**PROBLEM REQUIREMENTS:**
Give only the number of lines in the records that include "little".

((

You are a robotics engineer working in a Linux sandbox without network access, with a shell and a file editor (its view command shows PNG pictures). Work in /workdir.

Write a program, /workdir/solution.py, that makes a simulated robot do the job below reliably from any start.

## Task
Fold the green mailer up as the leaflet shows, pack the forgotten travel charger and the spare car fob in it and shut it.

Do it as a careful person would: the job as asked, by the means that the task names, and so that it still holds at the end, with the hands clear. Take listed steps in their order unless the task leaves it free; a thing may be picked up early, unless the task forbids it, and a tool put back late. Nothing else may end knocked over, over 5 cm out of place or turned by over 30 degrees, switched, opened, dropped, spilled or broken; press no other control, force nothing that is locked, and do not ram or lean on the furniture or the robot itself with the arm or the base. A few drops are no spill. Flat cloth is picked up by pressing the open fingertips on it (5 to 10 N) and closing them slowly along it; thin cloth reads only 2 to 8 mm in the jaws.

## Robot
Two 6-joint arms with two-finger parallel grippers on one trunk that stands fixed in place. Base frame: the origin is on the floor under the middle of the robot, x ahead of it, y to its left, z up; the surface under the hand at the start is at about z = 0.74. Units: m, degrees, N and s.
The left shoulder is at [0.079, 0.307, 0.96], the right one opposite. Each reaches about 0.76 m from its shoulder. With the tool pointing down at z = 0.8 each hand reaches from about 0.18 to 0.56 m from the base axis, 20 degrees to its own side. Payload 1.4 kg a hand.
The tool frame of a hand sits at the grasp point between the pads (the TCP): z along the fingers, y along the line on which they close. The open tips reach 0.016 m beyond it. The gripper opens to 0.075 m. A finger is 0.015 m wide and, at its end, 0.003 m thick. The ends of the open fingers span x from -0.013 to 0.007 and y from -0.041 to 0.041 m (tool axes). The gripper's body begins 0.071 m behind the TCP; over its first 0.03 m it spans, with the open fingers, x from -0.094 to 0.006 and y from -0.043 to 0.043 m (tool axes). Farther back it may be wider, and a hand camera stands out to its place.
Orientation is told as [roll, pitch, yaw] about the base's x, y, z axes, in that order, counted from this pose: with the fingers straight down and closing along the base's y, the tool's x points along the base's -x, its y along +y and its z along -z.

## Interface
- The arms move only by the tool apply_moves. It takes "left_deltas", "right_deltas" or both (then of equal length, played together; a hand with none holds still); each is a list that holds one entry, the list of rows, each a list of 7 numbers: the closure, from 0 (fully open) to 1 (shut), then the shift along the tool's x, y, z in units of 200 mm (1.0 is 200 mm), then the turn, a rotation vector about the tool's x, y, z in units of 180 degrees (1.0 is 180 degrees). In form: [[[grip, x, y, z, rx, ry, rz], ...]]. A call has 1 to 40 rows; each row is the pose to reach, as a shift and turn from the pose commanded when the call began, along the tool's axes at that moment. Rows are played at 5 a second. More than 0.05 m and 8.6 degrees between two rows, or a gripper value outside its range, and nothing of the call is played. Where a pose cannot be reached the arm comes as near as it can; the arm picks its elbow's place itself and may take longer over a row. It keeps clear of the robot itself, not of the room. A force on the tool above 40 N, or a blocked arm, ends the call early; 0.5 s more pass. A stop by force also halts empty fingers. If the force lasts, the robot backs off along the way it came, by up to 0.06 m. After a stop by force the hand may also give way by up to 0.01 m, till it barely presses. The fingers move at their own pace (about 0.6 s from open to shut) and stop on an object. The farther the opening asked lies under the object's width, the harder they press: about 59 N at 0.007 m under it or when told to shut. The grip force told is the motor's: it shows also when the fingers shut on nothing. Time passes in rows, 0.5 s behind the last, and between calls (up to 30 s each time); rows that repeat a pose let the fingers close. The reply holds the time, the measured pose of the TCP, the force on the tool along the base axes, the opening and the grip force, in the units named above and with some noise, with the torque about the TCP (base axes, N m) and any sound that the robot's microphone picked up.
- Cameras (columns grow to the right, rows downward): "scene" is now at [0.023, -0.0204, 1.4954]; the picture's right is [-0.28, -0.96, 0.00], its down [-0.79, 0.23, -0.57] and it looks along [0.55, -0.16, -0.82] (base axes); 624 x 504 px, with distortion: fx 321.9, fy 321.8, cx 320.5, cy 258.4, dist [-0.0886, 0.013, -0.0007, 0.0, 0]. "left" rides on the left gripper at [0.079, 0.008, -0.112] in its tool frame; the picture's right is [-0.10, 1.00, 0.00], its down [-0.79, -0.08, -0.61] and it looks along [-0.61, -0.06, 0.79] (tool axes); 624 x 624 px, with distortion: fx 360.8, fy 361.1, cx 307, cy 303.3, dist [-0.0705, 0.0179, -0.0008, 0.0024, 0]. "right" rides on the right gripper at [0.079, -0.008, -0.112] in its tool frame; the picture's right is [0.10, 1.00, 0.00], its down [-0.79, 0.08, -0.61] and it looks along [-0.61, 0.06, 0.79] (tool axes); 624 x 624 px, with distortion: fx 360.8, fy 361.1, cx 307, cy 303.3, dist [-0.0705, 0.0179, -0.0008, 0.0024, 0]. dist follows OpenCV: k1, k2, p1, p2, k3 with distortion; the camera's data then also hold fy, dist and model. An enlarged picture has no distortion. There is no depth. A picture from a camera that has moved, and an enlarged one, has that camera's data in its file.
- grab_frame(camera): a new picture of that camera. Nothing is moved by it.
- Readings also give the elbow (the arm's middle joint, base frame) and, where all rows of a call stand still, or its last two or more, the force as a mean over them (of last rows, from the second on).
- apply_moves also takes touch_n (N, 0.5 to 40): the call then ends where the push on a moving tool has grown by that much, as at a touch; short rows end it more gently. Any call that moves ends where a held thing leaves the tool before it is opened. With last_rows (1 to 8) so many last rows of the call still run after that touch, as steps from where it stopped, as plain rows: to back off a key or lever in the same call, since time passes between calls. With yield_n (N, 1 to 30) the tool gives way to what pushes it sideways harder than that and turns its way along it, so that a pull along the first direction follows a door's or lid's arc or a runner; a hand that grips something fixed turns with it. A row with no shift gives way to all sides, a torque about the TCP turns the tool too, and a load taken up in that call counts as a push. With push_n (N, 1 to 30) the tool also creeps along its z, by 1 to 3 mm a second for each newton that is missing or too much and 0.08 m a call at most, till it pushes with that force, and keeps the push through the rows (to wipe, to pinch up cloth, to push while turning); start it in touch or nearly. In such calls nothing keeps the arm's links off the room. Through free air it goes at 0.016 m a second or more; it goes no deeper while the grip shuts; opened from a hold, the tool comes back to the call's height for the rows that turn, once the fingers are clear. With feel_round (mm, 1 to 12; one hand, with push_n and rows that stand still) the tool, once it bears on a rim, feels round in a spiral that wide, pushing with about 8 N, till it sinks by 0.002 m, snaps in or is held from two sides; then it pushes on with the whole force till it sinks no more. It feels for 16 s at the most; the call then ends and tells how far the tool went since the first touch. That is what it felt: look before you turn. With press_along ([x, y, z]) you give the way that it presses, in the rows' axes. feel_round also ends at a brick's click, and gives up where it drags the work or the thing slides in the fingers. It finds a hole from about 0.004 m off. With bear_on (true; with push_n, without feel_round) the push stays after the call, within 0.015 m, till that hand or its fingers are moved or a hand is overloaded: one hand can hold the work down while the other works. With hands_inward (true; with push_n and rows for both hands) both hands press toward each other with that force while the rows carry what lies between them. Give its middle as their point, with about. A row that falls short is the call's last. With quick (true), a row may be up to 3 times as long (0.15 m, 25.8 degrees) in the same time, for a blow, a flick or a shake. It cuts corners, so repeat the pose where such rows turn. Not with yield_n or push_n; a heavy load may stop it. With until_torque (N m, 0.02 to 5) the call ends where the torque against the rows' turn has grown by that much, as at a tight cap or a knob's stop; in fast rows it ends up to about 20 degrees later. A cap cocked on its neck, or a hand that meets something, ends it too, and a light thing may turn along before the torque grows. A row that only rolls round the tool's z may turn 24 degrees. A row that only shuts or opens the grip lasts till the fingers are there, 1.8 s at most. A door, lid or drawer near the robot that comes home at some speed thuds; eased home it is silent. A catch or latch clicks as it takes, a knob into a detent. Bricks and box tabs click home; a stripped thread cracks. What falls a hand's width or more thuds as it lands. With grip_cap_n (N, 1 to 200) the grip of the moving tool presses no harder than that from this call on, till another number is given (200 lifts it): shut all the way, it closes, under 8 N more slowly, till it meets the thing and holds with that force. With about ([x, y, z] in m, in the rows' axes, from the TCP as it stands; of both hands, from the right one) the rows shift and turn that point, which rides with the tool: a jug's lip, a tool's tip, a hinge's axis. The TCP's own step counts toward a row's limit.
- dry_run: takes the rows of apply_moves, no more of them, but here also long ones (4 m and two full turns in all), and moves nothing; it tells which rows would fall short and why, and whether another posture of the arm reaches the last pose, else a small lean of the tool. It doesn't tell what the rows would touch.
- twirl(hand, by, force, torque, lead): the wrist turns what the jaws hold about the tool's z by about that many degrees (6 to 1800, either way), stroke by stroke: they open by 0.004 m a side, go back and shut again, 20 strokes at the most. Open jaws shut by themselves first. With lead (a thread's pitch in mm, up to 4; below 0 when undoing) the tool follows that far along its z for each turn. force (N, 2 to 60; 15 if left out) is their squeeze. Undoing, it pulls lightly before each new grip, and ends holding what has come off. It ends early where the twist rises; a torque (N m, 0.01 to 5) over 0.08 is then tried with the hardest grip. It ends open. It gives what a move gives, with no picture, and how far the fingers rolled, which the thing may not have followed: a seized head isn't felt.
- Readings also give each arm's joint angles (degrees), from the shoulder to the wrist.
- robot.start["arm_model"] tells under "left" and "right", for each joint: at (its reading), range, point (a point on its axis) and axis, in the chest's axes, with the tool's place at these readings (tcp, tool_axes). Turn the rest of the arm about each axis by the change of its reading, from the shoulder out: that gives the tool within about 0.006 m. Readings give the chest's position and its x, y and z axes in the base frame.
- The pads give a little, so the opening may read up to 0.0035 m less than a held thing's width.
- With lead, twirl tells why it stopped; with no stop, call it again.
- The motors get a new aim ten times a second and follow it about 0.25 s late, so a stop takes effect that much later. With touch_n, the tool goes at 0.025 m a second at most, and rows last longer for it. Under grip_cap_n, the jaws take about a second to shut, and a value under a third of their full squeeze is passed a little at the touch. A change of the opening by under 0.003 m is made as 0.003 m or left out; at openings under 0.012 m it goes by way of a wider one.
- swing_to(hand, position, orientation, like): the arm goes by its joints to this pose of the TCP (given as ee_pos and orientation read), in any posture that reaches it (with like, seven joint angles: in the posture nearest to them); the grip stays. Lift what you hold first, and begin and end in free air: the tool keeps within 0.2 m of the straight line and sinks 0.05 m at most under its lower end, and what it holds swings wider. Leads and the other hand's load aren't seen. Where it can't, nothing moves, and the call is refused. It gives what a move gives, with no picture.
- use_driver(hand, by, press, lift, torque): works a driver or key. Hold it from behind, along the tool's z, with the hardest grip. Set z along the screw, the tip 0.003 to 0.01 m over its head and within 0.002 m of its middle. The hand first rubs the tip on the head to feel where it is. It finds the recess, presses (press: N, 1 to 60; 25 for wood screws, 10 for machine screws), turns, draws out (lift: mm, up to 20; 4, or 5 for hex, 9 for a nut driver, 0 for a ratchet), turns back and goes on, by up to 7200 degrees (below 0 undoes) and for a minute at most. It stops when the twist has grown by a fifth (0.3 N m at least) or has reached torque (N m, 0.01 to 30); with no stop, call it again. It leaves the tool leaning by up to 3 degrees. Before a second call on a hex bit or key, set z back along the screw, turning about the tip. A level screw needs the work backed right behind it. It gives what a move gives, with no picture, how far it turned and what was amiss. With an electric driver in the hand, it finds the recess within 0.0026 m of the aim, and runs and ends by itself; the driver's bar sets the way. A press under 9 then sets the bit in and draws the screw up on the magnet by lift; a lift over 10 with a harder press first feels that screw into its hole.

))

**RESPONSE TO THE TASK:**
2